Once again, the "model minority" myth surrounding
Asian Americans is held up as the primary reason Asian American
students at the Claremont Colleges do not need a central facility.
It is simply not true that Asian American students across
the board are "high achievers." If they are, by
what standard and compared to whom? At Pitzer College, for
example, Asian American students show lower retention rates
than other students and are one of the largest "groups"
of students consistently on academic probation.
And perhaps more significant, this is the same response and
rationale that the Presidents of the College put forward in
their response to the first proposal 14 years ago.
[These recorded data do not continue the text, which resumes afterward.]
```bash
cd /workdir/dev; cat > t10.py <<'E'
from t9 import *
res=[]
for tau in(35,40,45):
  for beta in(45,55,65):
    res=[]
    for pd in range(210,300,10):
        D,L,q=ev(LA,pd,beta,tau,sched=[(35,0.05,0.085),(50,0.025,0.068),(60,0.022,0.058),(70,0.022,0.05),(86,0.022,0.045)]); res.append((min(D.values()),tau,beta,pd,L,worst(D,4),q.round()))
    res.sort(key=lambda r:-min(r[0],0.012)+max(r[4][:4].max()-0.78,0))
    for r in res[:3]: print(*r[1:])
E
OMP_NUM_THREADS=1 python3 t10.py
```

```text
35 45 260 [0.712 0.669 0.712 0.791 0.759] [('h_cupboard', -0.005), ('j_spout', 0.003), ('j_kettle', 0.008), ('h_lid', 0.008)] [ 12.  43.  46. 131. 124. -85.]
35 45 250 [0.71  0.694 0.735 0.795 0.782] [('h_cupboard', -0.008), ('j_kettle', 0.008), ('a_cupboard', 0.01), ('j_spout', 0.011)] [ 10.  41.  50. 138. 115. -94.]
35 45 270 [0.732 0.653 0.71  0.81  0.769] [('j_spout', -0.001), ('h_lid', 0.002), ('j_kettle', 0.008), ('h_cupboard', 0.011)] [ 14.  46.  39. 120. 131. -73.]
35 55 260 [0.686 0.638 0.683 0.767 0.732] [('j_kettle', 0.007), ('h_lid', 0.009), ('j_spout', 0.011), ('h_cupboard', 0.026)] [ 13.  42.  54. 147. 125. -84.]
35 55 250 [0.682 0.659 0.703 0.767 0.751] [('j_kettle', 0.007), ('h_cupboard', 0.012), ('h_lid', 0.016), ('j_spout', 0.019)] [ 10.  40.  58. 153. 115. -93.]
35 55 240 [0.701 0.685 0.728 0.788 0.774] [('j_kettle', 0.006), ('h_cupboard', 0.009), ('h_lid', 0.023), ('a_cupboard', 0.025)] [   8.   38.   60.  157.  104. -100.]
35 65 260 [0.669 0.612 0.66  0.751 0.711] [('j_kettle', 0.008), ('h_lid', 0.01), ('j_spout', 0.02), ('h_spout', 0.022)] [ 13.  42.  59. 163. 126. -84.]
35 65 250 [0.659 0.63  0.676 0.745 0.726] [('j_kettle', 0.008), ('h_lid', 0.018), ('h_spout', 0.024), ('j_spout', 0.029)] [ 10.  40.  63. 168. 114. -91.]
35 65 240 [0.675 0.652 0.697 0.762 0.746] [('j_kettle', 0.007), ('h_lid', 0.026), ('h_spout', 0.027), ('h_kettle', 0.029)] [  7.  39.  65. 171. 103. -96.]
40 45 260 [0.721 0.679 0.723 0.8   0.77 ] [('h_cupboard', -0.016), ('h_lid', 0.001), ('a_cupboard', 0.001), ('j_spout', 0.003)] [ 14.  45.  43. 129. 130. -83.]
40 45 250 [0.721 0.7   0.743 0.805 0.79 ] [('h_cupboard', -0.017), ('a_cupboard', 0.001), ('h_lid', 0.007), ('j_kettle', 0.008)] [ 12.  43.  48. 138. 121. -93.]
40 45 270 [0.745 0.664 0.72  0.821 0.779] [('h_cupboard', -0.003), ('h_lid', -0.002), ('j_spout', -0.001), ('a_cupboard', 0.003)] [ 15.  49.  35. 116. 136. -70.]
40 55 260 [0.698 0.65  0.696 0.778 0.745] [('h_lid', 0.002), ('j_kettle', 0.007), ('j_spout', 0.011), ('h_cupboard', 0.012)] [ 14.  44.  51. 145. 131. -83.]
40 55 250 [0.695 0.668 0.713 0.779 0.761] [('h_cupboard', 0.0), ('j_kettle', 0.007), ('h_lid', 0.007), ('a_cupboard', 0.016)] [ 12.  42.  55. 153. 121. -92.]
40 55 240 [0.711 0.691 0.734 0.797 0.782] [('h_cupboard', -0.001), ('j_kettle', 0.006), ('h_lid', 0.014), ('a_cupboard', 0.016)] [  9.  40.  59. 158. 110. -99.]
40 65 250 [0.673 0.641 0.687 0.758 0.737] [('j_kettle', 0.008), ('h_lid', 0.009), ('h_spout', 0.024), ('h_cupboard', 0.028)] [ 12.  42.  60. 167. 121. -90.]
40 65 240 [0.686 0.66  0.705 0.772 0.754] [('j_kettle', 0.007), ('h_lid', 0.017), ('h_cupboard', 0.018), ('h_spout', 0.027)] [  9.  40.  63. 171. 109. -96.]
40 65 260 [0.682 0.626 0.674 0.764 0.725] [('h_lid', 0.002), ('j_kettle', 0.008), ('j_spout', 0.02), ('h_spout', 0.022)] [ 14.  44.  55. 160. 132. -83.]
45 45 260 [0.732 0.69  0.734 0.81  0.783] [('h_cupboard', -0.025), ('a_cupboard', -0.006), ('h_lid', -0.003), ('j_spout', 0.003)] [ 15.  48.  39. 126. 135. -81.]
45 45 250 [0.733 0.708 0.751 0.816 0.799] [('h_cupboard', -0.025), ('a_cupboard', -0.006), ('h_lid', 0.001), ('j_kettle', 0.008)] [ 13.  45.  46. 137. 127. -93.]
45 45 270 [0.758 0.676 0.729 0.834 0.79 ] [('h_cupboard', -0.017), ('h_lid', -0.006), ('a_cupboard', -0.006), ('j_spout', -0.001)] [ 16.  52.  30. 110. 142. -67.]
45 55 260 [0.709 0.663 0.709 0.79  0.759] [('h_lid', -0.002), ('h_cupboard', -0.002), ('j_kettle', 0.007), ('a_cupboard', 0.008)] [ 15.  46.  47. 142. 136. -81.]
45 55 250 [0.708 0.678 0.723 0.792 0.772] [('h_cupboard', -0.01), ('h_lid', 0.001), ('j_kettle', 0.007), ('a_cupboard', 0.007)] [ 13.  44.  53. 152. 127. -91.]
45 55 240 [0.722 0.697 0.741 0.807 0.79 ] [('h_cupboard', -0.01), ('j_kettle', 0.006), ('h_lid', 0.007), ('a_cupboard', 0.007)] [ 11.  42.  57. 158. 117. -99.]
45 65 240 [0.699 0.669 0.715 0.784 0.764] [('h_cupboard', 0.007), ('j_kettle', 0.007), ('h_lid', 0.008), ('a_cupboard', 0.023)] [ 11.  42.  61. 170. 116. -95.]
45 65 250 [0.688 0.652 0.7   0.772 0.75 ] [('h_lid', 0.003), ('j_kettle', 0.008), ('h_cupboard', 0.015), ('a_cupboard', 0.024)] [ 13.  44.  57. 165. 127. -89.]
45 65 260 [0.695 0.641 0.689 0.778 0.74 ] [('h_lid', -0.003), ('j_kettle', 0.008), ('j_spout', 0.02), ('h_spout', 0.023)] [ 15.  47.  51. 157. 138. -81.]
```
This is
disturbing because it points to our institutions' failure
to change over time, despite expressed commitments to "diversity
of students and faculty and in student services. Considering
that all five undergraduate colleges received Irvine diversity
grants this year, the administrative rhetoric surrounding
the Asian American Student Center is ironic, to put it mildly.
In its letter, the Presidents' Council attempts to emphasize
so-called academic "successes" and, by implication,
their absence among the "Black, Chicano/Latino population."
To reiterate the quotation above: "We view the needs
of Asian American students as being different from those of
Chicano/Latino and Black students. That view fails to recognize
the efforts of the existing centers, OBSA and CLSA, to meet
the socio-cultural needs of Chicano/Latino and Black students
and to provide safe spaces for students of color who are intensely
marginalized at these colleges.
In arguing that the "academic" needs of Black and
Latino students are most important for the existence of these
resource centers for those groups, and that Asian American
students do not have "academic" needs, the entire
discussion becomes relatively limited by a narrow definition
of academic life. As students at a residential college, our
academic life includes not only the grades we receive in our
classes, but the interaction we have with professors, mentors,
and other students-in our dorms, and elsewhere.
The Council's position overlooks and ignores the serious
academic and curricular difficulties facing Asian American
students. In addition, a narrow reading of "student services"
as grade-centric ignores the prevalence of white privilege
that pervades the institutional structures of our colleges
through other areas such as programming, financial aid, curriculum,
and admissions.
Asian American students are once again held up as some twisted
"model minority," implying that other student populations
need only pull themselves up by their bootstraps and adjust
their "cultural practices" if they want to make
it to this "model" position. The students of color
are being pitted against each other and set (from the perspective
of CUC) in competition for "limited resources" at
the Colleges. Underlying much of this discussion is the fact
that discourses on race in higher education are still largely
limited by a black-white binary that operates under amorphous
and highly apolitical notions of "culture."
The letter from Gann is essentially a rejection of the student
center, even though it suggests that the CUC is taking the
students' concerns seriously. The consortium says it will
research the claims regarding the needs of Asian American
students-as expressed by Asian American students-even though
the presidents seem to believe them a illegitimate.
We are being told that our collective experiences as students
at the Claremont Colleges are somehow unqualified. Who then,
is "qualified" to speak for us? This letter from
CUC seems to be an attempt to portray an administration committed
to addressing the needs of the Asian American students, without
approving the request for a central facility or making concrete
institutional adjustments to address our needs.